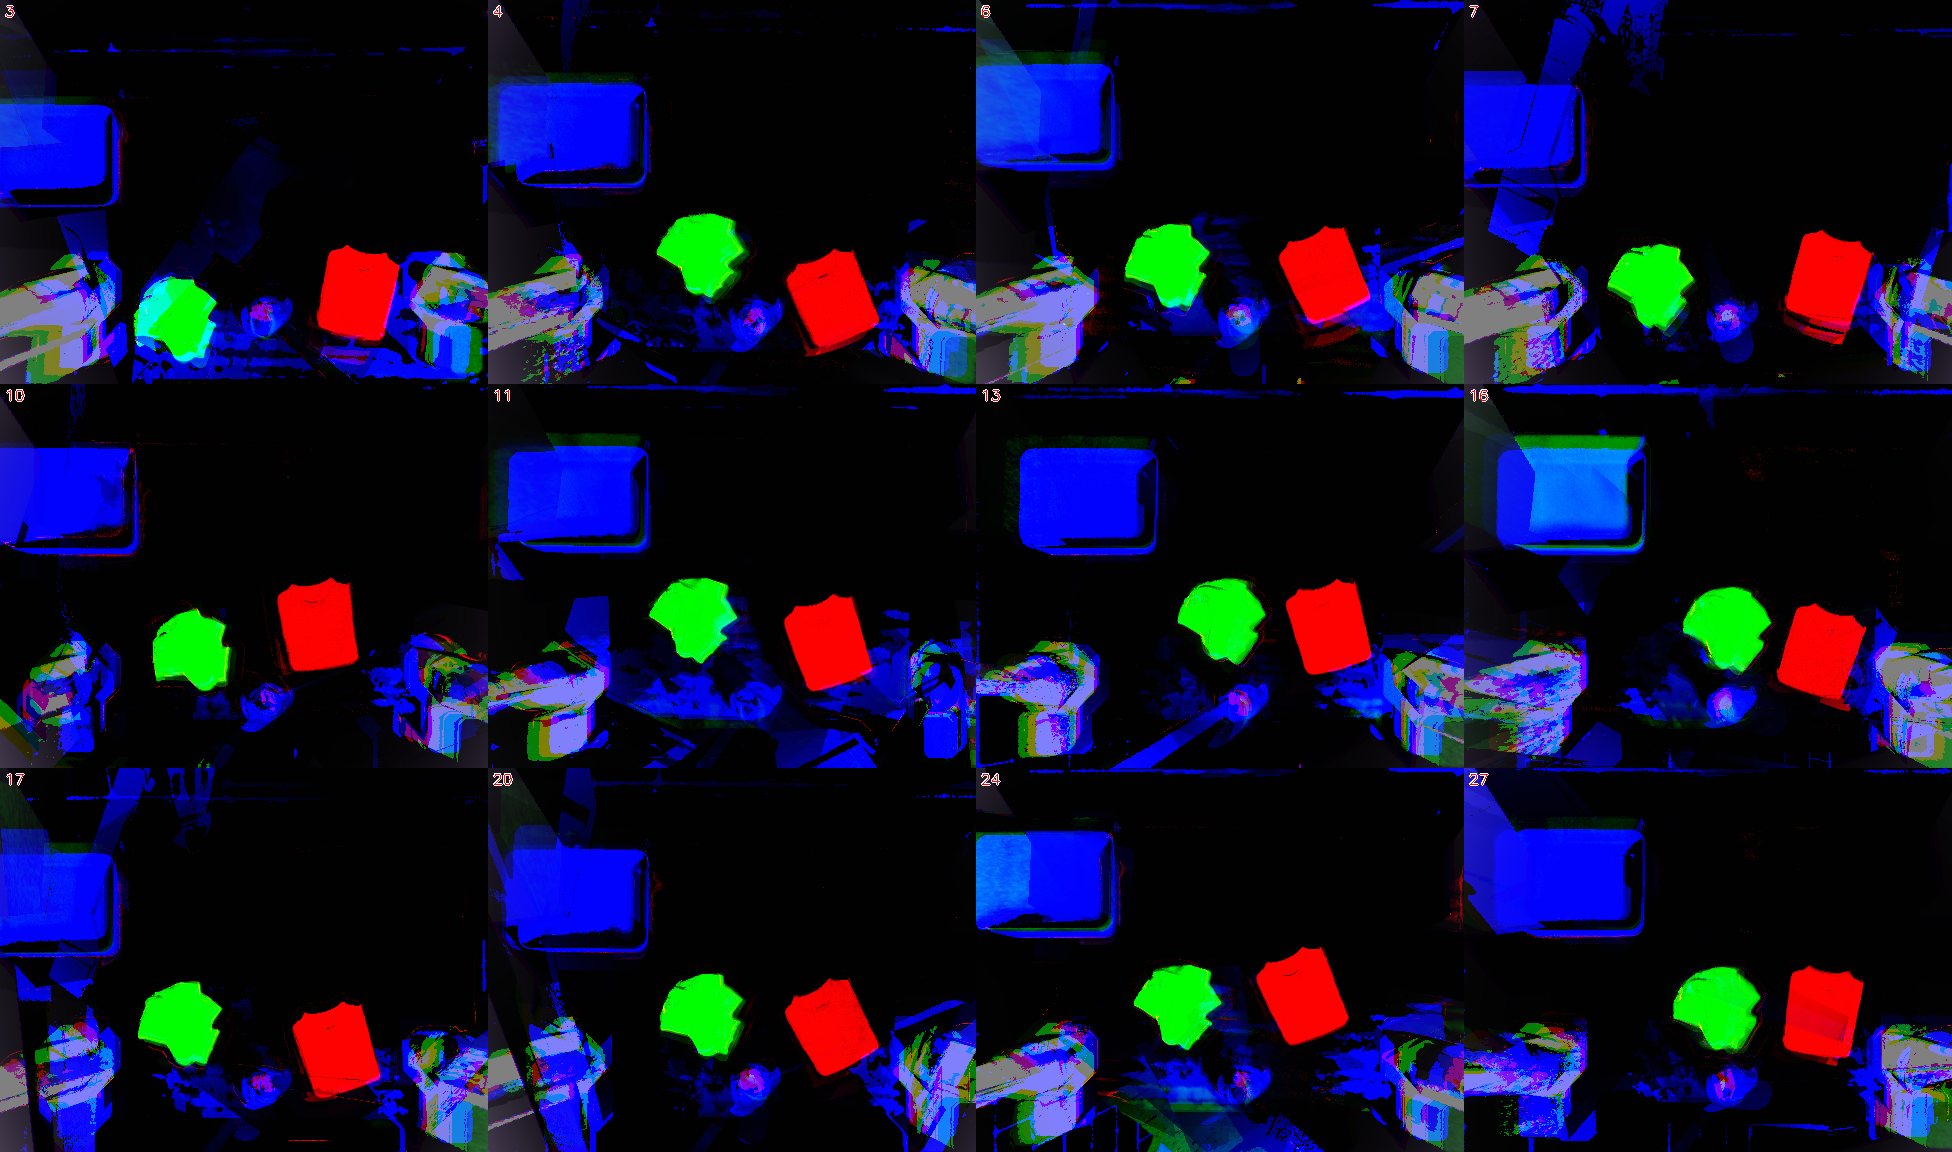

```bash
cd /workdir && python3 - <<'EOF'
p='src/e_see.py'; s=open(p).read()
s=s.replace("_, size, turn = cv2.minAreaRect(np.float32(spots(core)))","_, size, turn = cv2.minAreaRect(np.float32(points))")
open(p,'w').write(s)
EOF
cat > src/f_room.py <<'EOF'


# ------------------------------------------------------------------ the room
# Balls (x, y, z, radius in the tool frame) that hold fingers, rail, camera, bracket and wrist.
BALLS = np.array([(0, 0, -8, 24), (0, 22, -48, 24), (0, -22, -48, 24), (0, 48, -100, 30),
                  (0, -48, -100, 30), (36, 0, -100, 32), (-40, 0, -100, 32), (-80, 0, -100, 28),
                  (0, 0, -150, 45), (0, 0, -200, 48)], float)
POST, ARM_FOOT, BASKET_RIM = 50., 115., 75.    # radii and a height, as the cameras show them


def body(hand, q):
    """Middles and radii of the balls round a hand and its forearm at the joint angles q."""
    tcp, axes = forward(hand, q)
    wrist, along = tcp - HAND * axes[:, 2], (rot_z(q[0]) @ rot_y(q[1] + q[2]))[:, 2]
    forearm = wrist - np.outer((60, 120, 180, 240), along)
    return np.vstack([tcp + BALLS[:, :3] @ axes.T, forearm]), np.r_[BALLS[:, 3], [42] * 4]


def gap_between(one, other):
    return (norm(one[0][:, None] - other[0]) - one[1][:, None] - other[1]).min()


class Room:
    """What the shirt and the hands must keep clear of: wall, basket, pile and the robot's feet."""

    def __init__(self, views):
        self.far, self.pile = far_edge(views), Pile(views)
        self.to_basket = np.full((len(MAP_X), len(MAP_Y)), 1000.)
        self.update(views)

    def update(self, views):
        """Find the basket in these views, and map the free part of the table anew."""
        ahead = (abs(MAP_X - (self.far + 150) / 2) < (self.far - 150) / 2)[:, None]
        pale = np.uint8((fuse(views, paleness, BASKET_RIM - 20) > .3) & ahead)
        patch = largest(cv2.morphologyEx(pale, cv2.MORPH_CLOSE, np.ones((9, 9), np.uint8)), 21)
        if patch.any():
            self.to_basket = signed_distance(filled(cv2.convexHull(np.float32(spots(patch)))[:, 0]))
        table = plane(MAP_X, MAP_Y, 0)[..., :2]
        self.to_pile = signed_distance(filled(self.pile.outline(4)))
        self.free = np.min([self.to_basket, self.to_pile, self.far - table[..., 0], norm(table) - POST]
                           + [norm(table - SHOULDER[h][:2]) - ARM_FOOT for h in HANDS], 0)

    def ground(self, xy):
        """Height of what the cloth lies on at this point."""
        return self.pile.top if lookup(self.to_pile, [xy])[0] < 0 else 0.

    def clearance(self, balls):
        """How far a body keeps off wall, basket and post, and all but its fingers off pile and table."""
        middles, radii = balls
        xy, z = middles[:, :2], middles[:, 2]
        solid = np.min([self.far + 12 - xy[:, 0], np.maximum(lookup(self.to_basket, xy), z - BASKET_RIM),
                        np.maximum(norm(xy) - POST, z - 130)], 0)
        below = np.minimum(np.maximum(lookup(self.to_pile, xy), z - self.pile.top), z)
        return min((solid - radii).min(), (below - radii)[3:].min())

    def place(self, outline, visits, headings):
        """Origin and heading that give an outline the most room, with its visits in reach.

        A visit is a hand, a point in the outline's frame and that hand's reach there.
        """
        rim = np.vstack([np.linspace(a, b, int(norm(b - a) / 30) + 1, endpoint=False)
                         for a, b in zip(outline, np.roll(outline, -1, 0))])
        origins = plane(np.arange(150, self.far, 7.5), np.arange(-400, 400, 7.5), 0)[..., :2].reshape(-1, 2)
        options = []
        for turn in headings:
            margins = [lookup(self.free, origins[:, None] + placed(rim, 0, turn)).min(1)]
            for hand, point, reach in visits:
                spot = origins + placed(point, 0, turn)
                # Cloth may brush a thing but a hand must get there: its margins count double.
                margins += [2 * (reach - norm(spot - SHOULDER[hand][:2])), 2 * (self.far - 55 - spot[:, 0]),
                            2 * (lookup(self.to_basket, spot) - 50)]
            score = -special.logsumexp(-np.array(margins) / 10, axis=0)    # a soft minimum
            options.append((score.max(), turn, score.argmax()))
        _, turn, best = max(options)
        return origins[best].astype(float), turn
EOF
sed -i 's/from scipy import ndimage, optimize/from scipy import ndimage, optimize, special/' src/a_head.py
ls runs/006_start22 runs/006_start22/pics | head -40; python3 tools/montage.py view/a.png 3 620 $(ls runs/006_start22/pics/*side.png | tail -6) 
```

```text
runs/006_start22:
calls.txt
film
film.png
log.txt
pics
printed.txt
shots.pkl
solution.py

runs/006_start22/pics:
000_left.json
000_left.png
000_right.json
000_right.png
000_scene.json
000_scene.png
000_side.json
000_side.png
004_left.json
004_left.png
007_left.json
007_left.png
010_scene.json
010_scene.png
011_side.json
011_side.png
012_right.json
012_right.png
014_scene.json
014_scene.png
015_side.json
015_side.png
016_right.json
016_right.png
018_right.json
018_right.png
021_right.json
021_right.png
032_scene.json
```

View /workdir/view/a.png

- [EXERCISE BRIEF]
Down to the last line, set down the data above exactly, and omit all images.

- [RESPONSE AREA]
```bash
cd /workdir && python3 - <<'EOF'
p='src/e_see.py'; s=open(p).read()
s=s.replace("_, size, turn = cv2.minAreaRect(np.float32(spots(core)))","_, size, turn = cv2.minAreaRect(np.float32(points))")
open(p,'w').write(s)
EOF
cat > src/f_room.py <<'EOF'


# ------------------------------------------------------------------ the room
# Balls (x, y, z, radius in the tool frame) that hold fingers, rail, camera, bracket and wrist.
BALLS = np.array([(0, 0, -8, 24), (0, 22, -48, 24), (0, -22, -48, 24), (0, 48, -100, 30),
                  (0, -48, -100, 30), (36, 0, -100, 32), (-40, 0, -100, 32), (-80, 0, -100, 28),
                  (0, 0, -150, 45), (0, 0, -200, 48)], float)
POST, ARM_FOOT, BASKET_RIM = 50., 115., 75.    # radii and a height, as the cameras show them


def body(hand, q):
    """Middles and radii of the balls round a hand and its forearm at the joint angles q."""
    tcp, axes = forward(hand, q)
    wrist, along = tcp - HAND * axes[:, 2], (rot_z(q[0]) @ rot_y(q[1] + q[2]))[:, 2]
    forearm = wrist - np.outer((60, 120, 180, 240), along)
    return np.vstack([tcp + BALLS[:, :3] @ axes.T, forearm]), np.r_[BALLS[:, 3], [42] * 4]


def gap_between(one, other):
    return (norm(one[0][:, None] - other[0]) - one[1][:, None] - other[1]).min()


class Room:
    """What the shirt and the hands must keep clear of: wall, basket, pile and the robot's feet."""

    def __init__(self, views):
        self.far, self.pile = far_edge(views), Pile(views)
        self.to_basket = np.full((len(MAP_X), len(MAP_Y)), 1000.)
        self.update(views)

    def update(self, views):
        """Find the basket in these views, and map the free part of the table anew."""
        ahead = (abs(MAP_X - (self.far + 150) / 2) < (self.far - 150) / 2)[:, None]
        pale = np.uint8((fuse(views, paleness, BASKET_RIM - 20) > .3) & ahead)
        patch = largest(cv2.morphologyEx(pale, cv2.MORPH_CLOSE, np.ones((9, 9), np.uint8)), 21)
        if patch.any():
            self.to_basket = signed_distance(filled(cv2.convexHull(np.float32(spots(patch)))[:, 0]))
        table = plane(MAP_X, MAP_Y, 0)[..., :2]
        self.to_pile = signed_distance(filled(self.pile.outline(4)))
        self.free = np.min([self.to_basket, self.to_pile, self.far - table[..., 0], norm(table) - POST]
                           + [norm(table - SHOULDER[h][:2]) - ARM_FOOT for h in HANDS], 0)

    def ground(self, xy):
        """Height of what the cloth lies on at this point."""
        return self.pile.top if lookup(self.to_pile, [xy])[0] < 0 else 0.

    def clearance(self, balls):
        """How far a body keeps off wall, basket and post, and all but its fingers off pile and table."""
        middles, radii = balls
        xy, z = middles[:, :2], middles[:, 2]
        solid = np.min([self.far + 12 - xy[:, 0], np.maximum(lookup(self.to_basket, xy), z - BASKET_RIM),
                        np.maximum(norm(xy) - POST, z - 130)], 0)
        below = np.minimum(np.maximum(lookup(self.to_pile, xy), z - self.pile.top), z)
        return min((solid - radii).min(), (below - radii)[3:].min())

    def place(self, outline, visits, headings):
        """Origin and heading that give an outline the most room, with its visits in reach.

        A visit is a hand, a point in the outline's frame and that hand's reach there.
        """
        rim = np.vstack([np.linspace(a, b, int(norm(b - a) / 30) + 1, endpoint=False)
                         for a, b in zip(outline, np.roll(outline, -1, 0))])
        origins = plane(np.arange(150, self.far, 7.5), np.arange(-400, 400, 7.5), 0)[..., :2].reshape(-1, 2)
        options = []
        for turn in headings:
            margins = [lookup(self.free, origins[:, None] + placed(rim, 0, turn)).min(1)]
            for hand, point, reach in visits:
                spot = origins + placed(point, 0, turn)
                # Cloth may brush a thing but a hand must get there: its margins count double.
                margins += [2 * (reach - norm(spot - SHOULDER[hand][:2])), 2 * (self.far - 55 - spot[:, 0]),
                            2 * (lookup(self.to_basket, spot) - 50)]
            score = -special.logsumexp(-np.array(margins) / 10, axis=0)    # a soft minimum
            options.append((score.max(), turn, score.argmax()))
        _, turn, best = max(options)
        return origins[best].astype(float), turn
EOF
sed -i 's/from scipy import ndimage, optimize/from scipy import ndimage, optimize, special/' src/a_head.py
ls runs/006_start22 runs/006_start22/pics | head -40; python3 tools/montage.py view/a.png 3 620 $(ls runs/006_start22/pics/*side.png | tail -6) 
```

```text
runs/006_start22:
calls.txt
film
film.png
log.txt
pics
printed.txt
shots.pkl
solution.py

runs/006_start22/pics:
000_left.json
000_left.png
000_right.json
000_right.png
000_scene.json
000_scene.png
000_side.json
000_side.png
004_left.json
004_left.png
007_left.json
007_left.png
010_scene.json
010_scene.png
011_side.json
011_side.png
012_right.json
012_right.png
014_scene.json
014_scene.png
015_side.json
015_side.png
016_right.json
016_right.png
018_right.json
018_right.png
021_right.json
021_right.png
032_scene.json
```

View /workdir/view/a.png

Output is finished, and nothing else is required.